Sakawaka by the official Dominican Pimp Makaraka y la Grande Liga

******************************************************************************************

Tiroteo [tee-roh-te-o] or alternatively Tiradera [Tee-ra-deh-rah]

1) A shoot-out

2) gunman lyrics in latin music

3) Battle tunes dissin other MC’s in latin music

I could draw on a million gun choons you’ve heard so I’m rollin with definition 3 here and offering a nugget from an unknown young Dominican duo called The Mr. feat Yankee Next. A ting called Ratata

Another bachata meets mambo tune, this one takes aim at the big boys of Mambo: El Sujeto, Jucafri, Tulile and Omega. The Mister who refuse to be pigeon-holed as Mamberos or Reggaeton artists fuse all sorts of urban and caribbean music and are comprised of Wagner Jesus Ortiz aka Mr. WJ and Franklin Emilio Gomez aka Mr. Frank. In recent hip-hop history this underdog tactic was deployed to career-launching success by one Mr Curtis Jackson on the now legendary How to Rob.

*********************************************************************************************

I went back and found the video of El Sujeto I mentioned in comments of the last post. Here he and up and coming latin hip-hop artist El Lapiz are in a parking lot cheezin for the camara, flashing loaded clips, matching hardware and rattling off lyrics…. they then take turns exchanging poetic two-line couplets of street verse (as u watch, think bomba improvisada)

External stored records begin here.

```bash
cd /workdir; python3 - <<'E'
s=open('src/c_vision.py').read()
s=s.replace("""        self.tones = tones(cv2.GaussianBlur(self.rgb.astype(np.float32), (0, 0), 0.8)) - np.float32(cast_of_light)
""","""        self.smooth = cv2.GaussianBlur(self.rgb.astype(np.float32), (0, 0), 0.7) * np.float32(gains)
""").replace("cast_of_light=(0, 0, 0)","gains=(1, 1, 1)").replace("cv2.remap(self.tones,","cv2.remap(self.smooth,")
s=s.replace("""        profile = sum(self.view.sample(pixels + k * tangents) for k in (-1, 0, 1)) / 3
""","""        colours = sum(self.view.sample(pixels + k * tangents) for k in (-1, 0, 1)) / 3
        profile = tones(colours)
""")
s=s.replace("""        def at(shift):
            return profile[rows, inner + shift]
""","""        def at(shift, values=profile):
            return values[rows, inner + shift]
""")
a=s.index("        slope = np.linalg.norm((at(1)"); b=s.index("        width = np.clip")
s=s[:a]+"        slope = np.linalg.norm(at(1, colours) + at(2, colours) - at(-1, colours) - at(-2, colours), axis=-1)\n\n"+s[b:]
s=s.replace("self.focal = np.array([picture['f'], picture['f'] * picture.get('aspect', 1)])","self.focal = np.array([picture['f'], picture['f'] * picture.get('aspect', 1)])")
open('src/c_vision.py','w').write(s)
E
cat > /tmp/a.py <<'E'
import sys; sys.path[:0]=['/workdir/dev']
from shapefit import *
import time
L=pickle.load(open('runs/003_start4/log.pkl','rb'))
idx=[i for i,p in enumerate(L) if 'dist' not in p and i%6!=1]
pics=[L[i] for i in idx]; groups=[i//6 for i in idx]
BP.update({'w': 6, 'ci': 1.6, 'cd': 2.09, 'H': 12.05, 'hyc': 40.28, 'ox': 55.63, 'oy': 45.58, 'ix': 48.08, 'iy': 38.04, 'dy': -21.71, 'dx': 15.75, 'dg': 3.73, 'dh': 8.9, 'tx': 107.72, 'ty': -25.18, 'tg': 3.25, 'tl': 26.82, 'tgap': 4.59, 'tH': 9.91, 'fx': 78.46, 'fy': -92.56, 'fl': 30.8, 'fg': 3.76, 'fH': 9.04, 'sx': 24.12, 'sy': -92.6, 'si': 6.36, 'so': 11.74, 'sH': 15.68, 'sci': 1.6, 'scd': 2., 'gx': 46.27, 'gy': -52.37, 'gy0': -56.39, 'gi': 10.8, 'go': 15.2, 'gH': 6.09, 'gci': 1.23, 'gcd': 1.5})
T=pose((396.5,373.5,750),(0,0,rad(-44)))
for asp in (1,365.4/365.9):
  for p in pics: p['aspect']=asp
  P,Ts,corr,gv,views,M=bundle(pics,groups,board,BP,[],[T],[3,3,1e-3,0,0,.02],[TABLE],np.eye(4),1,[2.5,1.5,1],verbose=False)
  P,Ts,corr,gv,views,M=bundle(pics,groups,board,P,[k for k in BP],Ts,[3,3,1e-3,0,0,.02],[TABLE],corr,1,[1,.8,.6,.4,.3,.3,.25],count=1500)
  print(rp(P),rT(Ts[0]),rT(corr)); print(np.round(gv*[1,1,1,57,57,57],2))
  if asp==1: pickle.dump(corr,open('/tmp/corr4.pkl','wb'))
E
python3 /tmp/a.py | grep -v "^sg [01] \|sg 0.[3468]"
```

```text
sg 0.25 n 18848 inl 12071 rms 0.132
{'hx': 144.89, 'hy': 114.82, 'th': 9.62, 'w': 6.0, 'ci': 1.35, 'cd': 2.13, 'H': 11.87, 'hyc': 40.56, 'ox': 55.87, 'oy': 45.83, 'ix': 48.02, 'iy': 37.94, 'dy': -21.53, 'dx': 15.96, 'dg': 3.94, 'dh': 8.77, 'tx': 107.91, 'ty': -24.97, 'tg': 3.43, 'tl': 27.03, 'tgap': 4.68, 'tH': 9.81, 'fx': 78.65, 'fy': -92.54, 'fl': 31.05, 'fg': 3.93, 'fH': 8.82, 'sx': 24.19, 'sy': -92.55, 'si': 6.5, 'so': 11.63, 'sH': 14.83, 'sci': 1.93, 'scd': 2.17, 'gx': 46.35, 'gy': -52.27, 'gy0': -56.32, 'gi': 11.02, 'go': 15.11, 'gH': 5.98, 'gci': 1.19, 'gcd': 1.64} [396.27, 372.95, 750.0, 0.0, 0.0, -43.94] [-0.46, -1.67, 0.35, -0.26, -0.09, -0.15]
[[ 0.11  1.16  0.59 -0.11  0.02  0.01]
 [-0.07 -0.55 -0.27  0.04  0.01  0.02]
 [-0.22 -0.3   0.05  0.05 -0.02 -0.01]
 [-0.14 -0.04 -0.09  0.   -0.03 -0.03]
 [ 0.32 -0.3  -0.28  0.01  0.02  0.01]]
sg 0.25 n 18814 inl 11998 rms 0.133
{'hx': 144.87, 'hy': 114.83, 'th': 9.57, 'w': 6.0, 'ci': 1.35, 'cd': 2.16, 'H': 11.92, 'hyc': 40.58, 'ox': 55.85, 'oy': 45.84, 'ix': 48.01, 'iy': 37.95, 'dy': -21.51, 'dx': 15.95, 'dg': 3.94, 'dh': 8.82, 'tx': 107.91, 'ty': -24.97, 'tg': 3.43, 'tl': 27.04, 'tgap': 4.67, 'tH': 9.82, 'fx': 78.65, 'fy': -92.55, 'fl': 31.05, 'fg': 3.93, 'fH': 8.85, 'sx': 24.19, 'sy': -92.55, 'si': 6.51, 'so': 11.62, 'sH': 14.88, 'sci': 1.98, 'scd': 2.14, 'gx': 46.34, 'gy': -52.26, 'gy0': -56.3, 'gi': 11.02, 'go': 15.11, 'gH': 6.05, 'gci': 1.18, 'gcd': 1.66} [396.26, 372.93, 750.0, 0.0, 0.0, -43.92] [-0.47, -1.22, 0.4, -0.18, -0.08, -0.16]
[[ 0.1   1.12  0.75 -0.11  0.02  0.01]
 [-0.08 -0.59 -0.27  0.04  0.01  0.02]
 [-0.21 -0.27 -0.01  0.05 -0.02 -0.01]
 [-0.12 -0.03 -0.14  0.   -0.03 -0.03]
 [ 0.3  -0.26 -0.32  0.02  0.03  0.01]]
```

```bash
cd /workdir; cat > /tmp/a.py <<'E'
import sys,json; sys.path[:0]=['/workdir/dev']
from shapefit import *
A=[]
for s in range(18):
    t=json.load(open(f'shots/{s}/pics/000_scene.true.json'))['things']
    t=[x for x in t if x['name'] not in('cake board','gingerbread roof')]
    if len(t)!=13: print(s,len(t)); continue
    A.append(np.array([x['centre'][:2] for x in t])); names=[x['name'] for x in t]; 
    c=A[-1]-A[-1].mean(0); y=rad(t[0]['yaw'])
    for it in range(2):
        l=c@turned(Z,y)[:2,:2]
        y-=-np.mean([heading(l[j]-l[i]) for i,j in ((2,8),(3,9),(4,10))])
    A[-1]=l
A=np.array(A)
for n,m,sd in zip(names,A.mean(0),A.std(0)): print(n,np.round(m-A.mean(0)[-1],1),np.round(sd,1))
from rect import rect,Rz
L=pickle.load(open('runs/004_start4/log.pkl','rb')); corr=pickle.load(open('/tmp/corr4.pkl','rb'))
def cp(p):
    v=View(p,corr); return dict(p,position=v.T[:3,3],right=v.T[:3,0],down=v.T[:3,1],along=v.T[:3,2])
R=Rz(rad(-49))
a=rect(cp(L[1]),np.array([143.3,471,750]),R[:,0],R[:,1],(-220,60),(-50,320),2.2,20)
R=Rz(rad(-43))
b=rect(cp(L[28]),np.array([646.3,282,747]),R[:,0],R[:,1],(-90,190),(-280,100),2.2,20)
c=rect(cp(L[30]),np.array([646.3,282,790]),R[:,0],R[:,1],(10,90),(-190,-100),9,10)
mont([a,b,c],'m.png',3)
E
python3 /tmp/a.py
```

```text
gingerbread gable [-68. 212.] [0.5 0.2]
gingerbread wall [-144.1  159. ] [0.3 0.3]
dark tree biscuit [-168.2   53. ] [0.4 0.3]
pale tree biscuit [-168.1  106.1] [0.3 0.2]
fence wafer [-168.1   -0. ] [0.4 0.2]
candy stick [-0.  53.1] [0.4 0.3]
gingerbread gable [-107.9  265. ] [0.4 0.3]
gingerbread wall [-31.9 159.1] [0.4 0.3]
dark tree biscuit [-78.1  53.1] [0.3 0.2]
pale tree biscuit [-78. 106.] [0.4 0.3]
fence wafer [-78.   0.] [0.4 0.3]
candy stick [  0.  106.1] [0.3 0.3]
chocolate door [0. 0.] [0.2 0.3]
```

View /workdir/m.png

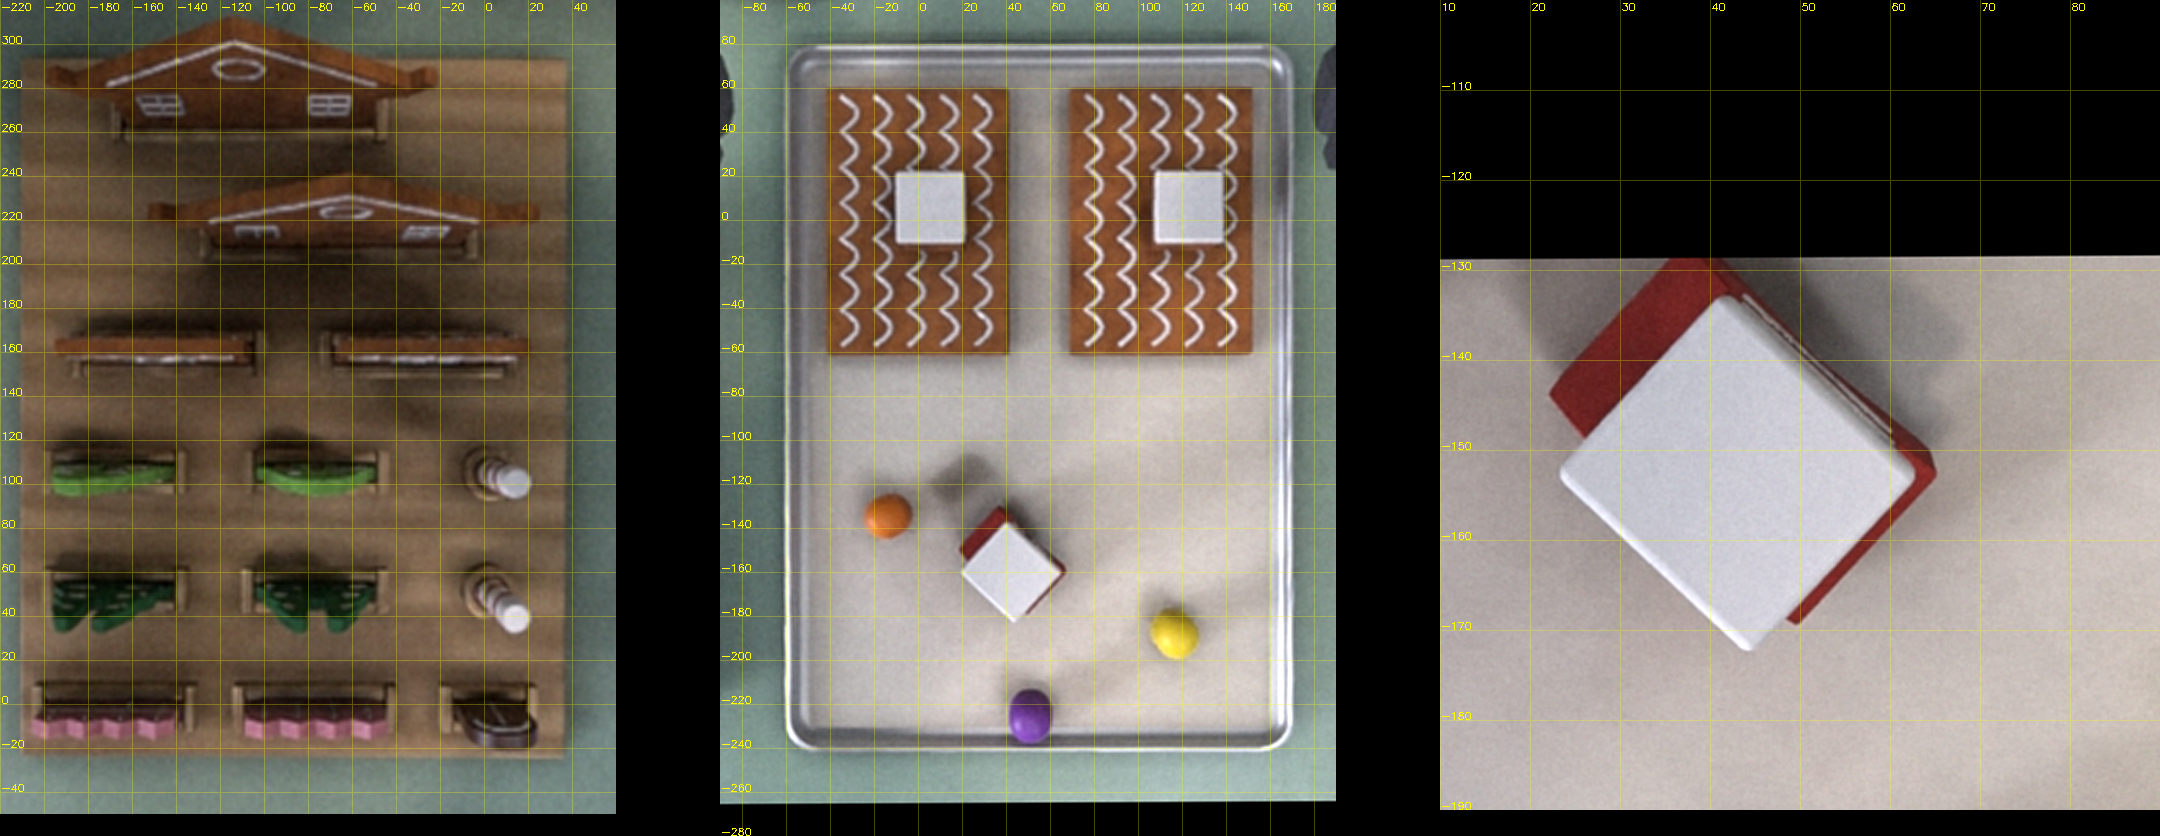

*****************************************************************************************

Now, I’ve got guys and girls in my family that freestyle and act just like this on and off camara so here’s some thoughts on the gangsta/bling ethos infiltrating the jibaro homelands.

At home in PR, after a blunt, my cousins are easy enough to get along with. We spend our time together laughing at some of their admittedly moronic antics; a 26-man brawl with a police squad, pranks played on crack-heads, stealing cars (na dawg- sorry to break it to ya…. playing Grand Theft Auto does not a gangsta make), motorcycle crashes, bar fights, turf wars etc. Every visit is replete with new stories and matching battle scars. They boast of a revolving door at the local precinct that was recently installed, just to keep up with our brood. As they’re telling me all this, I watch two of them bitch up to raised hand from Titi Lulu, standing a towering 5′4 en chancletas y rollos.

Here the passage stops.